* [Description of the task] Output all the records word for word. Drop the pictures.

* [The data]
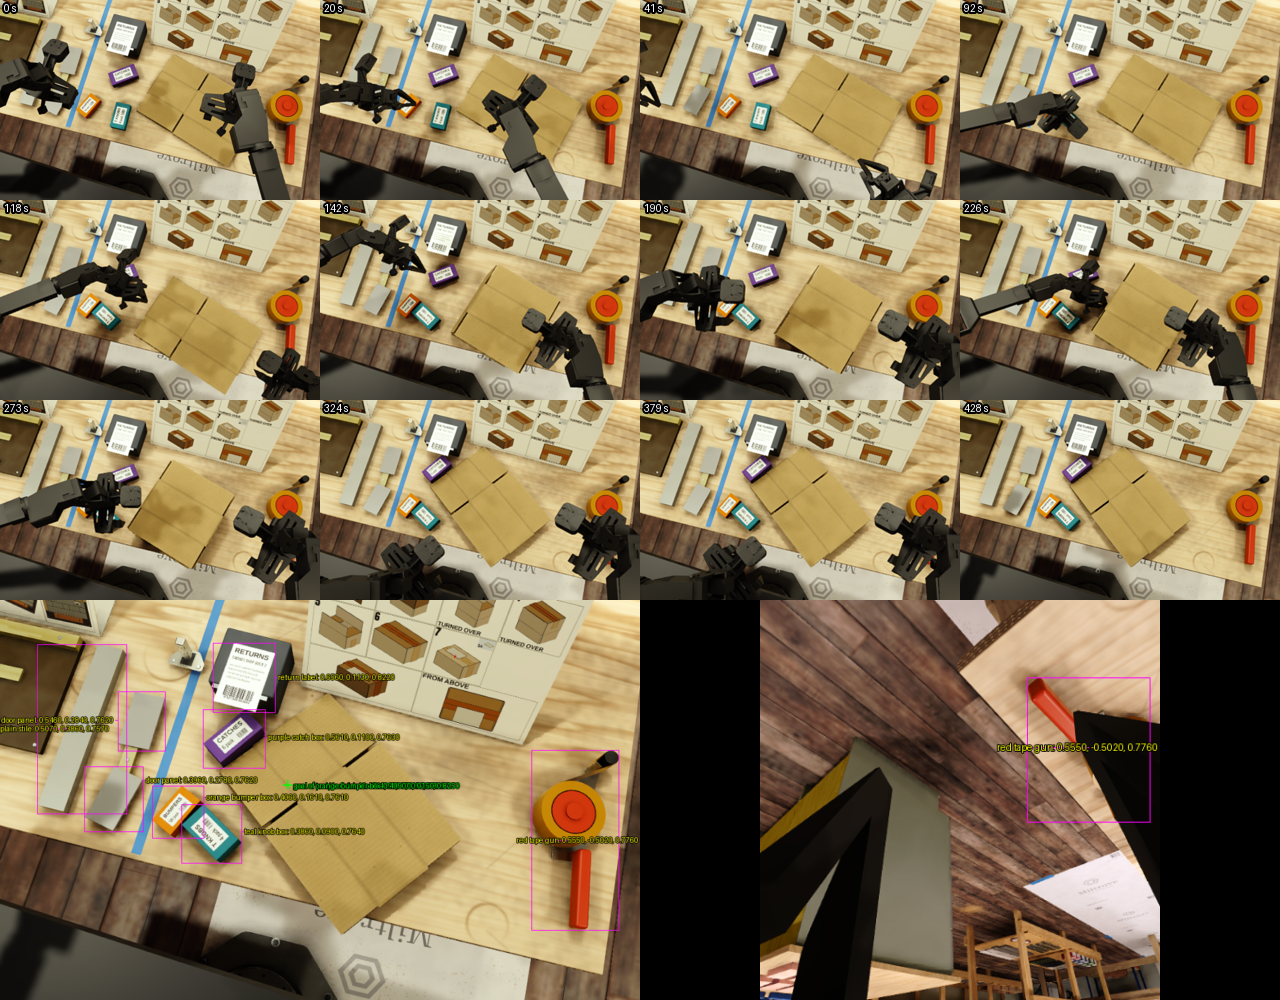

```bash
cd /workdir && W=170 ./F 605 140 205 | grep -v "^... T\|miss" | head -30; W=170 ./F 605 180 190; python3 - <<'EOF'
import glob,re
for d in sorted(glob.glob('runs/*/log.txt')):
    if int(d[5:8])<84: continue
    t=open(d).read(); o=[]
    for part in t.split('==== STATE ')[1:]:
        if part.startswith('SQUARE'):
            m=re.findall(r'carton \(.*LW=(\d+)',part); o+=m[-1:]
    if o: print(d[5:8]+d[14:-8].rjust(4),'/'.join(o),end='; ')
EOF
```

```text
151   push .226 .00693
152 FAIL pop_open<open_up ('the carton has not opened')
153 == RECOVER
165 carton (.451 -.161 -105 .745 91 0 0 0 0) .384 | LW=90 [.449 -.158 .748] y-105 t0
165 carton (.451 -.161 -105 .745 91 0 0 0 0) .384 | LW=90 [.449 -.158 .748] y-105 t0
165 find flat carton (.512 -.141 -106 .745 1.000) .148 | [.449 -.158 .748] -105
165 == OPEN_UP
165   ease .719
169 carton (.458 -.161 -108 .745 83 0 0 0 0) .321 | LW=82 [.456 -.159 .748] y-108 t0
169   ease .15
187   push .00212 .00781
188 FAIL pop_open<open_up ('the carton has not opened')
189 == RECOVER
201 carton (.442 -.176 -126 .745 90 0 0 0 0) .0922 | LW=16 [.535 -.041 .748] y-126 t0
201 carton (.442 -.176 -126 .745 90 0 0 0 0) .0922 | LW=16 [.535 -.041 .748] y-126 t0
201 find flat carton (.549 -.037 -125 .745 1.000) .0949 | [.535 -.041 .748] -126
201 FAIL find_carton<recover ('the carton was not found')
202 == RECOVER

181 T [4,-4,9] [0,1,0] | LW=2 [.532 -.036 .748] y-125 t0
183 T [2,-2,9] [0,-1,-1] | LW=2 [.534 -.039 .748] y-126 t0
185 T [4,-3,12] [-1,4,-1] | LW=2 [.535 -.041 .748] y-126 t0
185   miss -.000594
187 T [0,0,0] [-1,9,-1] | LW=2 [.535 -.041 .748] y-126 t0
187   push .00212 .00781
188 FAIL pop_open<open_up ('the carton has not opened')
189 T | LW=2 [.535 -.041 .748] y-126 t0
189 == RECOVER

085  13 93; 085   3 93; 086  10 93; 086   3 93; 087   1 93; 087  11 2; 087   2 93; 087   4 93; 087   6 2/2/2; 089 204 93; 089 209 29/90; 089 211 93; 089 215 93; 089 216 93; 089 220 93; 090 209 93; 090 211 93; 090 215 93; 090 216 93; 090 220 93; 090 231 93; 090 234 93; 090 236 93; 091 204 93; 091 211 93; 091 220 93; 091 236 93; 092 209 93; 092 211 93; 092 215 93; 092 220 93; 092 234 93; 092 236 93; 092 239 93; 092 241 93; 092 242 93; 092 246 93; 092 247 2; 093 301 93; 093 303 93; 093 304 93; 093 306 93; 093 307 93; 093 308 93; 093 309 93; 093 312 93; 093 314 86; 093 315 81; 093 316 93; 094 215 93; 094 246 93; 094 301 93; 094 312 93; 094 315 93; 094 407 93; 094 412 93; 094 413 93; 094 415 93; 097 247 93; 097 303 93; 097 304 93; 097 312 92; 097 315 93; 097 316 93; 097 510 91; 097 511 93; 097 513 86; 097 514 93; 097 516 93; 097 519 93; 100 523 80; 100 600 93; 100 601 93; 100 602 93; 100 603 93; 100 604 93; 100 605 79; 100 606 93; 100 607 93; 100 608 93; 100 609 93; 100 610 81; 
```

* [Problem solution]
```bash
cd /workdir && W=170 ./F 605 140 205 | grep -v "^... T\|miss" | head -30; W=170 ./F 605 180 190; python3 - <<'EOF'
import glob,re
for d in sorted(glob.glob('runs/*/log.txt')):
    if int(d[5:8])<84: continue
    t=open(d).read(); o=[]
    for part in t.split('==== STATE ')[1:]:
        if part.startswith('SQUARE'):
            m=re.findall(r'carton \(.*LW=(\d+)',part); o+=m[-1:]
    if o: print(d[5:8]+d[14:-8].rjust(4),'/'.join(o),end='; ')
EOF
```

```text
151   push .226 .00693
152 FAIL pop_open<open_up ('the carton has not opened')
153 == RECOVER
165 carton (.451 -.161 -105 .745 91 0 0 0 0) .384 | LW=90 [.449 -.158 .748] y-105 t0
165 carton (.451 -.161 -105 .745 91 0 0 0 0) .384 | LW=90 [.449 -.158 .748] y-105 t0
165 find flat carton (.512 -.141 -106 .745 1.000) .148 | [.449 -.158 .748] -105
165 == OPEN_UP
165   ease .719
169 carton (.458 -.161 -108 .745 83 0 0 0 0) .321 | LW=82 [.456 -.159 .748] y-108 t0
169   ease .15
187   push .00212 .00781
188 FAIL pop_open<open_up ('the carton has not opened')
189 == RECOVER
201 carton (.442 -.176 -126 .745 90 0 0 0 0) .0922 | LW=16 [.535 -.041 .748] y-126 t0
201 carton (.442 -.176 -126 .745 90 0 0 0 0) .0922 | LW=16 [.535 -.041 .748] y-126 t0
201 find flat carton (.549 -.037 -125 .745 1.000) .0949 | [.535 -.041 .748] -126
201 FAIL find_carton<recover ('the carton was not found')
202 == RECOVER

181 T [4,-4,9] [0,1,0] | LW=2 [.532 -.036 .748] y-125 t0
183 T [2,-2,9] [0,-1,-1] | LW=2 [.534 -.039 .748] y-126 t0
185 T [4,-3,12] [-1,4,-1] | LW=2 [.535 -.041 .748] y-126 t0
185   miss -.000594
187 T [0,0,0] [-1,9,-1] | LW=2 [.535 -.041 .748] y-126 t0
187   push .00212 .00781
188 FAIL pop_open<open_up ('the carton has not opened')
189 T | LW=2 [.535 -.041 .748] y-126 t0
189 == RECOVER

085  13 93; 085   3 93; 086  10 93; 086   3 93; 087   1 93; 087  11 2; 087   2 93; 087   4 93; 087   6 2/2/2; 089 204 93; 089 209 29/90; 089 211 93; 089 215 93; 089 216 93; 089 220 93; 090 209 93; 090 211 93; 090 215 93; 090 216 93; 090 220 93; 090 231 93; 090 234 93; 090 236 93; 091 204 93; 091 211 93; 091 220 93; 091 236 93; 092 209 93; 092 211 93; 092 215 93; 092 220 93; 092 234 93; 092 236 93; 092 239 93; 092 241 93; 092 242 93; 092 246 93; 092 247 2; 093 301 93; 093 303 93; 093 304 93; 093 306 93; 093 307 93; 093 308 93; 093 309 93; 093 312 93; 093 314 86; 093 315 81; 093 316 93; 094 215 93; 094 246 93; 094 301 93; 094 312 93; 094 315 93; 094 407 93; 094 412 93; 094 413 93; 094 415 93; 097 247 93; 097 303 93; 097 304 93; 097 312 92; 097 315 93; 097 316 93; 097 510 91; 097 511 93; 097 513 86; 097 514 93; 097 516 93; 097 519 93; 100 523 80; 100 600 93; 100 601 93; 100 602 93; 100 603 93; 100 604 93; 100 605 79; 100 606 93; 100 607 93; 100 608 93; 100 609 93; 100 610 81; 
```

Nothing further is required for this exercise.